Alexander V. Smirnov; Boris I. Rozhnov; Vadim V. Voevodin

doi:10.14529/jsfi250202

Authors

Alexander V. Smirnov Lomonosov Moscow State University, Moscow, Russian Federation https://orcid.org/0000-0002-7779-6735
Boris I. Rozhnov Lomonosov Moscow State University, Moscow, Russian Federation https://orcid.org/0009-0001-3313-8001
Vadim V. Voevodin Lomonosov Moscow State University, Moscow, Russian Federation https://orcid.org/0000-0003-1897-1828

DOI:

https://doi.org/10.14529/jsfi250202

Keywords:

rational reconstruction, Zippel algorithm, Feynman integral, GPU

Abstract

The Zippel algorithm performs a rational reconstruction of multivariate polynomials and aims specifically at the sparse case, where other approaches, such as iterative Newton and Thiele reconstructions, have a significantly higher complexity.
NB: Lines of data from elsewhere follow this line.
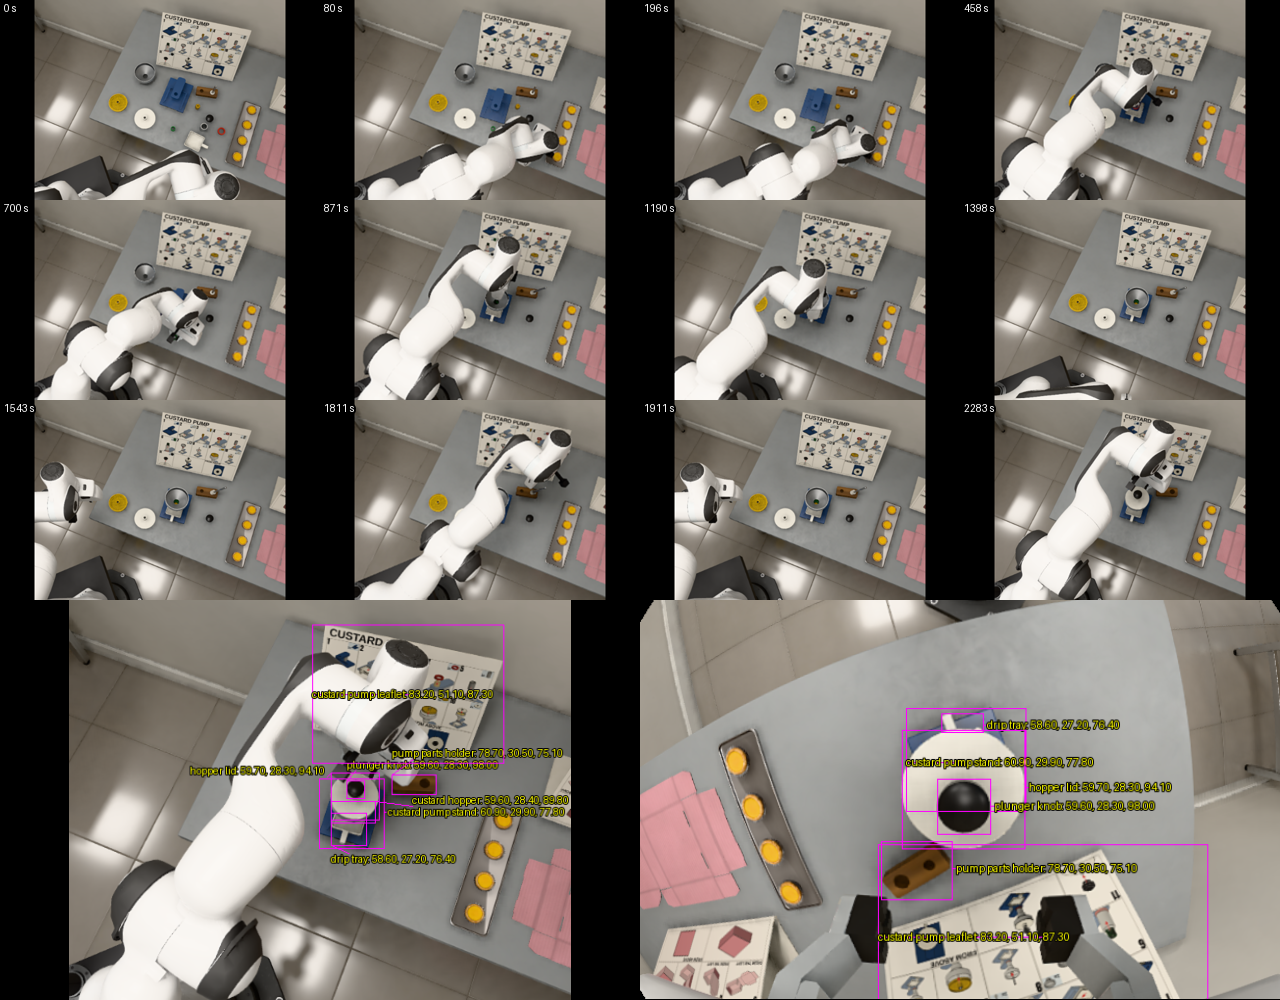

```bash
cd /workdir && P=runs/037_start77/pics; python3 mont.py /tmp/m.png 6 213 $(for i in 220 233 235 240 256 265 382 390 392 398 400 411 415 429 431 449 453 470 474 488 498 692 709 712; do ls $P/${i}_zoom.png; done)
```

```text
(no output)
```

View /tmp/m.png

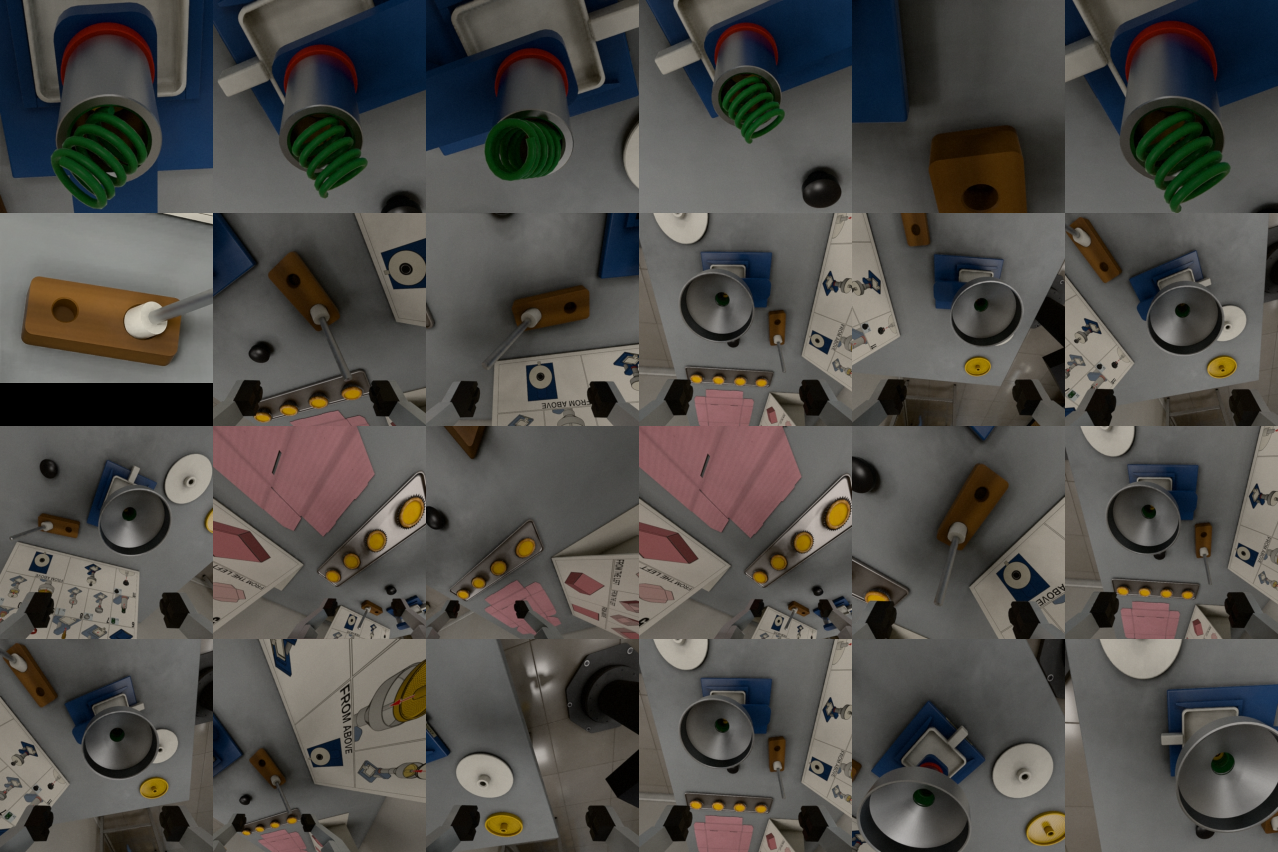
It is applied in different fields of science, lately becoming an important step in Feynman integral reduction in elementary particle physics within the modular approach to reduction. For some cases with multiple variables the Zippel reconstruction might become a bottleneck for the whole evaluation so that different optimizations are required. In this paper, we describe how we ported the classical Zippel algorithm for polynomials together with its balanced version for rational functions to graphical processor units (GPUs), as well as carried out its performance evaluation on several types of GPUs. According to our information, this is the first publically available implementation of this algorithm on GPUs, and the results show speedup up to 14.5 times compared to CPU-based version.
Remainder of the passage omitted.